En este contexto, tanto en la psicología como en las corrientes pedagógicas que inspira, algunas teorías sostienen una noción de sujeto pasivo. Tal como se comporta una esponja ante los fluidos que la circundan, se espera que una persona absorba aquello que encuentra en su medio de una forma automática, sin resistencia o esfuerzo alguno. Por ejemplo, pensemos la siguiente situación ficticia en un ámbito escolar: se produce un malentendido y el docente de turno llama injustamente "mentiroso" a un alumno ante sus pares. Paso siguiente esta concepción de sujeto pasivo supone una soldadura entre la identidad del niño -el concepto de sí mismo- y el predicado "mentiroso" que irrumpe en la escena. Como si se tratase de un destino inexorable, quien fue calificado como mentiroso llegará a pensar que en adelante su palabra no posee valor para los otros.
Este modo de concebir las cosas puede, si no refutarse, al menos matizarse. En primer lugar, es necesario admitir que no es posible saber de antemano qué consecuencias tendrá tal o cual palabra. Desde el cielo hasta el infierno, sean amables u hostiles, muchas palabras nos nombran desde un exterior. Sin embargo, solo algunas de ellas impactan en nuestra historia subjetiva como una marca. Por supuesto, esto no quiere decir que resulte indiferente el modo en el cual nos dirigimos a los otros, sino que el efecto de dichas palabras es contingente antes que necesario, supeditado a una multiplicidad de factores y por tanto imposible de calcular. En lógica lo necesario es lo que ocurrirá sí o sí, lo contingente es lo que puede o no ocurrir.
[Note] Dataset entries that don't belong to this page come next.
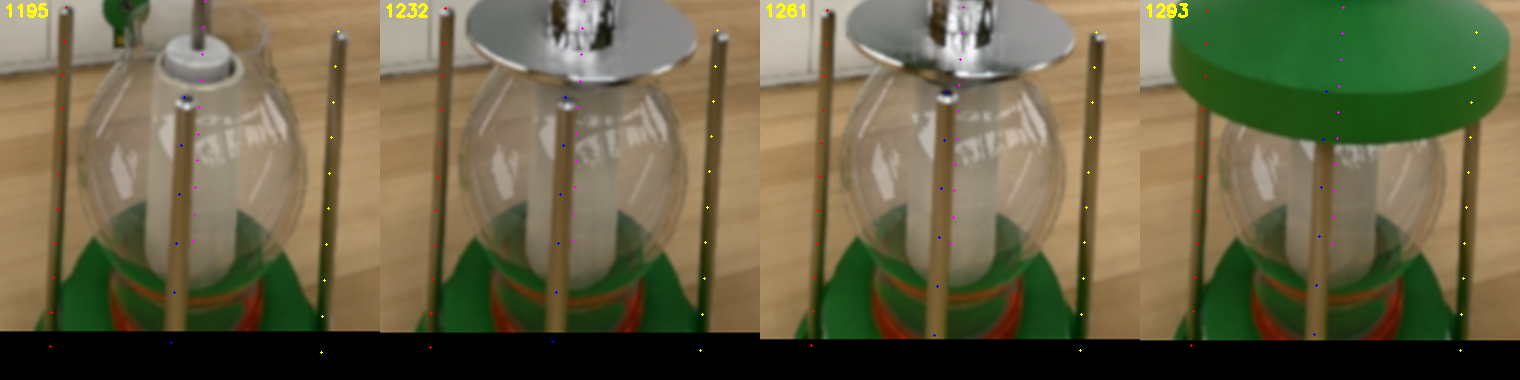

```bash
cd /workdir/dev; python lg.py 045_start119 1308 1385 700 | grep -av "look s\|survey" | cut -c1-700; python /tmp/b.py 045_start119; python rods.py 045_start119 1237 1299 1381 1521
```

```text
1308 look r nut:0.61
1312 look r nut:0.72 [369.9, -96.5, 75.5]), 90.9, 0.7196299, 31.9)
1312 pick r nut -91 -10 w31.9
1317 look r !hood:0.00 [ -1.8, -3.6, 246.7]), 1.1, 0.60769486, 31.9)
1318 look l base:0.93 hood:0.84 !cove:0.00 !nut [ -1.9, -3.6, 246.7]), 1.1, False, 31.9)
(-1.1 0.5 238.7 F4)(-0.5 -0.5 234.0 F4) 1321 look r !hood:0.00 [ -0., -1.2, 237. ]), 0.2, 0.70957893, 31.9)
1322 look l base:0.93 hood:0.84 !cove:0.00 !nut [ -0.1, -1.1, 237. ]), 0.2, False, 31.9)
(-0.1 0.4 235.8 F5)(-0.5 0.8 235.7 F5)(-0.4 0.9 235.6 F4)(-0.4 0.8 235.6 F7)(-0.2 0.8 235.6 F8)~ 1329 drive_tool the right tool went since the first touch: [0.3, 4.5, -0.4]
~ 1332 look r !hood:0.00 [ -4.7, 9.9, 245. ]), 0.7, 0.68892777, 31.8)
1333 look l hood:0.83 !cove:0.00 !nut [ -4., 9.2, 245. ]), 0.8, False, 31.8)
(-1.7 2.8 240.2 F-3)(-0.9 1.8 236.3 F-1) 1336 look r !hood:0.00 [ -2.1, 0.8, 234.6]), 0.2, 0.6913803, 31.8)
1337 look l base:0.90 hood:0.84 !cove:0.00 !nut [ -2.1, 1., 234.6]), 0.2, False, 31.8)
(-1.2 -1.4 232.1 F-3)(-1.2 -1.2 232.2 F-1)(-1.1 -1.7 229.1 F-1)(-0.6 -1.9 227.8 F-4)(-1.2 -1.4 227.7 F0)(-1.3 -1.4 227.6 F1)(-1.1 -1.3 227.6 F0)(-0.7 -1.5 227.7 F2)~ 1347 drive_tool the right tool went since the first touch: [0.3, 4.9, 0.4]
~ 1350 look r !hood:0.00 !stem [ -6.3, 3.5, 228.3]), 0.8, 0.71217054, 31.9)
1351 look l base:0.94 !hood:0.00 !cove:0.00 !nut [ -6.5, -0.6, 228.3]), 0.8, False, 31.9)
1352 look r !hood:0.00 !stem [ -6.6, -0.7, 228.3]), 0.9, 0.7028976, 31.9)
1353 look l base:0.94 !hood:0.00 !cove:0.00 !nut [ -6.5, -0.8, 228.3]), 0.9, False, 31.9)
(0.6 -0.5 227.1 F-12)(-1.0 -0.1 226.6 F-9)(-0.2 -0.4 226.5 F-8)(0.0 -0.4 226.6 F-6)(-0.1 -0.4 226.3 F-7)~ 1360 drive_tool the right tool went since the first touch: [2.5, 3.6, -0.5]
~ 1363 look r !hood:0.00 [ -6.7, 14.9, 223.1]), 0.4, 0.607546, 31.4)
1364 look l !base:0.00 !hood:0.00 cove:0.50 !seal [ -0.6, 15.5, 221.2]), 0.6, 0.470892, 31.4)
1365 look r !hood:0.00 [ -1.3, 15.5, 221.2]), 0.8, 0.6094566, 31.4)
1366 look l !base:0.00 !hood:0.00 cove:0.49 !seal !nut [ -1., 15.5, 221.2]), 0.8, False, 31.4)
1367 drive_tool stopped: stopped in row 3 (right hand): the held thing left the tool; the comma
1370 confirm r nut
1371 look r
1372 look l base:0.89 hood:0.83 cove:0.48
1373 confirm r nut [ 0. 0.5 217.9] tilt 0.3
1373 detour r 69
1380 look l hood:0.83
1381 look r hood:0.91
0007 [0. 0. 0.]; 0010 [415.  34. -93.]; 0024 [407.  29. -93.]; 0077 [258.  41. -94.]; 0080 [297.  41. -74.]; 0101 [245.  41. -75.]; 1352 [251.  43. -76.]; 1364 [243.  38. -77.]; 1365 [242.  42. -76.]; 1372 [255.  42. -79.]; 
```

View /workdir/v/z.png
Ahora bien, este es el punto que interesa destacar. Si algunas palabras producen efectos y otras no, es lícito preguntarse entonces el porqué. En psicoanálisis distinguimos entre dos términos fundamentales que suelen pensarse como sinónimos: el yo y el sujeto. El yo es una instancia del psiquismo que supone necesariamente una aprehensión de sí mismo como unidad diferenciada del entorno. En la teoría se lo identifica con el pensamiento consciente y se le asigna la función global de comandar la interacción voluntaria con el mundo exterior. El sujeto, en cambio, es un concepto más difícil de atrapar. Pertenece esencialmente al registro inconsciente, es decir, una forma de pensamiento que escapa a la consciencia. Es esa parte de nosotros mismos que desconocemos, pero que igualmente orienta nuestro modo de hacer con la existencia.
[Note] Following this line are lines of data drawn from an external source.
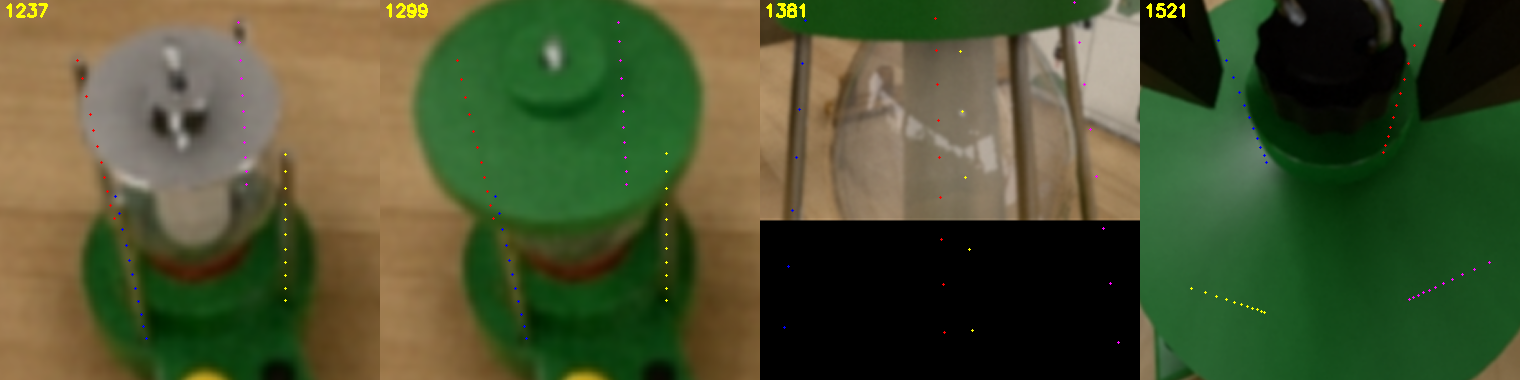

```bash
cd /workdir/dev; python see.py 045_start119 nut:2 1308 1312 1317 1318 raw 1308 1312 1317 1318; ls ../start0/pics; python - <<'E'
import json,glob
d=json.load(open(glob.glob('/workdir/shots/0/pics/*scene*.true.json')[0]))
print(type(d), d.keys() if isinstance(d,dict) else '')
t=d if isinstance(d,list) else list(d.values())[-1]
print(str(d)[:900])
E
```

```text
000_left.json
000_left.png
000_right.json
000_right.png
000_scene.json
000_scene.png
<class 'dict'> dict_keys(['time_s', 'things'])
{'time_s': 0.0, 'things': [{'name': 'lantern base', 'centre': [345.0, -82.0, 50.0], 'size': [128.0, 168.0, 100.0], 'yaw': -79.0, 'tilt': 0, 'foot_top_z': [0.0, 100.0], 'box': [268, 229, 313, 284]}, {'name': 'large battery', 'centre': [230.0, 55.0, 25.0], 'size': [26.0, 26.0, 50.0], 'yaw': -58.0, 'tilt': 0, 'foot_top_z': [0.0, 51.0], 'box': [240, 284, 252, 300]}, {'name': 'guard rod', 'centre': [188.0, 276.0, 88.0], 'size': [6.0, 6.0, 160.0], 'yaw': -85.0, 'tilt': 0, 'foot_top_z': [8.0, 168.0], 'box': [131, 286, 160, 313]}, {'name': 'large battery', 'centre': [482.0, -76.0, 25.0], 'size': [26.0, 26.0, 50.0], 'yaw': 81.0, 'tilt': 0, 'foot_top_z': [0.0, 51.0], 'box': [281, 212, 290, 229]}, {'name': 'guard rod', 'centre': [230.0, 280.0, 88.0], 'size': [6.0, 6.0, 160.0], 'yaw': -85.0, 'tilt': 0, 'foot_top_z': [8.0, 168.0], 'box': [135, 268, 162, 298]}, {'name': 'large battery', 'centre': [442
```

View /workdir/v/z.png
Por ejemplo, en los dichos alguien puede afirmar que desea concretar un proyecto personal, pero en los hechos hacer exactamente lo contrario sin saber el motivo. En tal sentido, una psicoterapia es la invitación a localizar cuál es la posición del sujeto ante lo que afirma su propio yo. En pocas palabras, si realmente quiere lo que dice desear. Ambos conceptos implican una división al interior del psiquismo, división que originalmente Sigmund Freud designó bajo el nombre de Inconsciente.
Entonces, cuando se busca precisar por qué algunas palabras se inscriben como marcas y otras tantas se pierden sin más en el murmullo del mundo, es posible remitirse a la noción de sujeto y su indeterminación radical. Una marca en la historia subjetiva no puede reducirse al exceso del otro -en este caso el calificativo "mentiroso"-, también cuenta cómo cada uno se las ha arreglado con dicho exceso y qué ha podido hacer con eso, ya en un segundo tiempo. Aquí se rompe la idea de causa y efecto, en beneficio de una infinitud de respuestas, arreglos e invenciones posibles para cada quien. Es por ello que un sujeto, lejos de ser una esponja que absorbe pasivamente los estímulos de su medio, construye el lugar desde el cual jugará su partida en la existencia.